明日から、日本でもハーグ条約が発効します。明日からは、連れ去られた子どもは、裁判によって元の国へ戻されるのです(遡及は、しません)。

子どもが健全に発達する上で、父親も母親も大きな役割を果たしています。子どもは両方の親と充分な関わりを持って育てられる必要があります。

アメリカ厚生省は、下のような記事をホームページに載せて、一般国民に広報しています。父親が子どもの発達に重要な役割を果たしていることは、米英豪の政府機関によく知られていますが、日本では、あまり知られていません。父親の重要な役割について、子どもを連れ去った母親や、家庭裁判所に知らせる必要があります。

・多くの研究によって明らかであるのは、「父親が、子どもに関わり、子どもを養い、子どもと遊ぶのであれば、その子どもは、より高いIQを持ち、言語的能力や認識能力により優れる」ことである。
・父親が小さい子どもとよく遊ぶのであれば、その子どもは、より忍耐強く、ストレスや欲求不満をよりうまく対処し、学校で学ぶことがより上手である。
・多くの研究が明らかにしているのは、積極的で育てる形の父子関係があれば、子どもの思春期に、より良い言語能力、知的能力、学業成績がもたらされることである。
・父子のやり取りを通じて、子どもは自分の感情と行動をコントロールする仕方を学ぶ。
・父親は子どもに自立を促す。そして、外の世界を子どもに紹介する。
・母親は子どもの身の回りの世話をするが、父親は子どもの発達を促す。子どもには、両者が必要である。
・多くの研究によれば、父親と暮らす子どもは、身体的にも精神的にもより健康であり、学業成績がより良く、薬物を避け、暴力や非行を避ける。

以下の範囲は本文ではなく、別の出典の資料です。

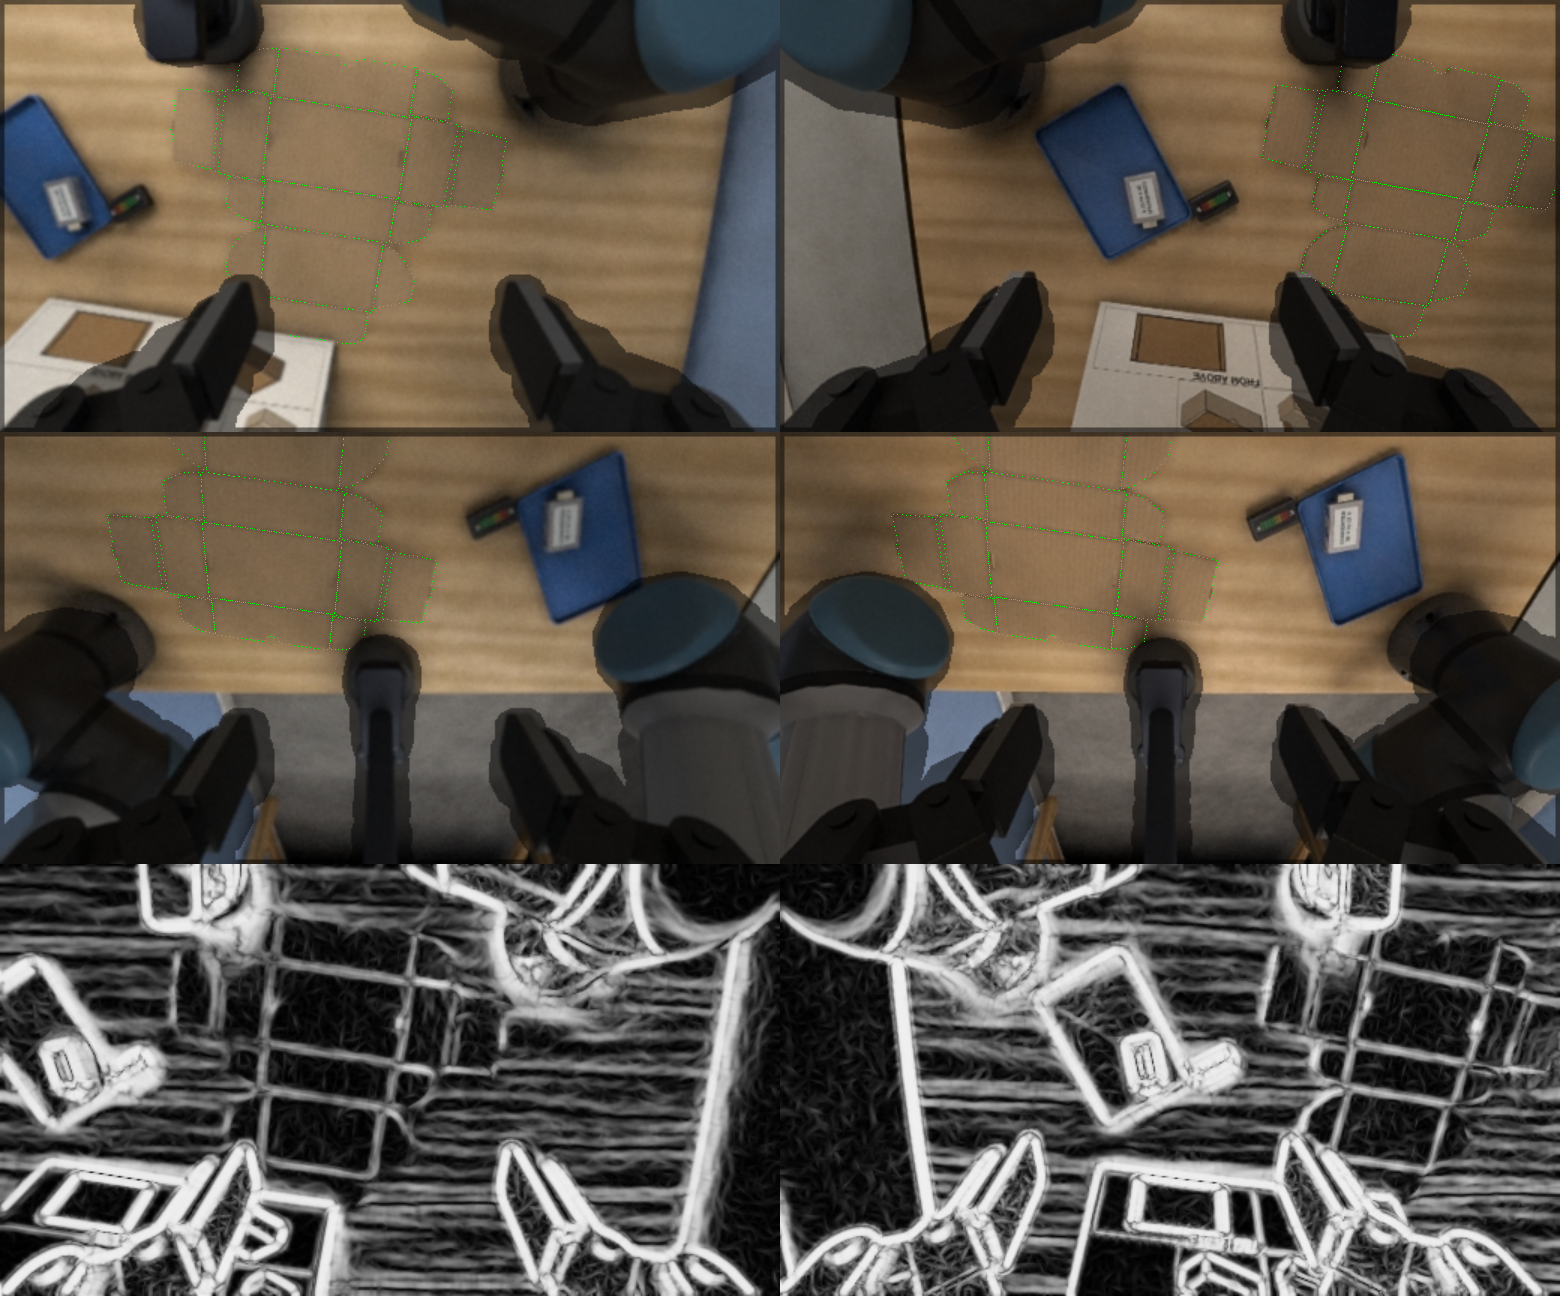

父親が子どもと過ごす時間が重要である理由は、少なくとも3つ有る。第一に、父親は、こどもと一緒に時間を過ごすことによって、子どもを知ることができる。多くの時間を一緒に過ごすことによって、子どもの徳をよく知ることができる。また、子どもの希望、恐れ、熱望、理想を知ることができる。第二に、子どもと多くの時間を過ごす父親は、子どもの扱いが適切である。一緒に多くの時間を過ごすことにより、父親は、子どもが愛情・注視・方向づけ・しつけのいずれを必要としているかについて、より適切に理解できる。第三に、子どもは、父親が自分のために使ってくれた時間の長さを、自分への愛情の深さを示すものとして受け取る。

父親は、子どもと遊ぶことにより、世界を探検する仕方を子どもに教え、攻撃的衝動の抑え方を子どもに教える。父親との遊びは、子どもの発達に特別の意義を持っている。だから、父親は、子どもと遊んだり、楽しいことをするなどして、多くの時間を子どもと過ごさなければならない。

父親は、子どもの年齢に応じて、活動的で、体を動かして遊ぶようにする必要がある。受動的にテレビを見るよりも、サッカーをしたり、バスケットをしたり、ハイキングをしたり、図書館に行ったりする方が良い。

父親は、子どもと一緒に、家の雑事をしたり、夕食後にお皿を洗ったり、裏庭を掃除するなど、生産的なことをしなければならない。研究が一貫して示しているのは、こうした活動を子どもと一緒にすることは、子どもに責任感や意義の感覚を生じさせ、後でさらに、高い自己評価、学業の成果、職業的成果、精神的安定、市民参加などを、もたらすことである。

父親は、子どもの知的発達を促すことにも時間を使わなければならない。研究によれば、子どもに本を読んであげたり、学校の先生に会ったりするなど、父親が子どもの学業に関与することは、子どもの学業の成功に、重要な役割を果たしている。

父親は、困難な状況にどのように対処すべきかについて、子どもに「心の地図」を提供する。

父親は、自立して行動する機会を子どもに少しずつ与え、その自立をうまく使うようにさせることによって、子どもが大人の世界へ入って、そこで挑戦する時に備えて、子どもに準備をさせる。

役割モデルとしての父親から子どもへの影響は、一緒に過ごす時間の長さに比例する。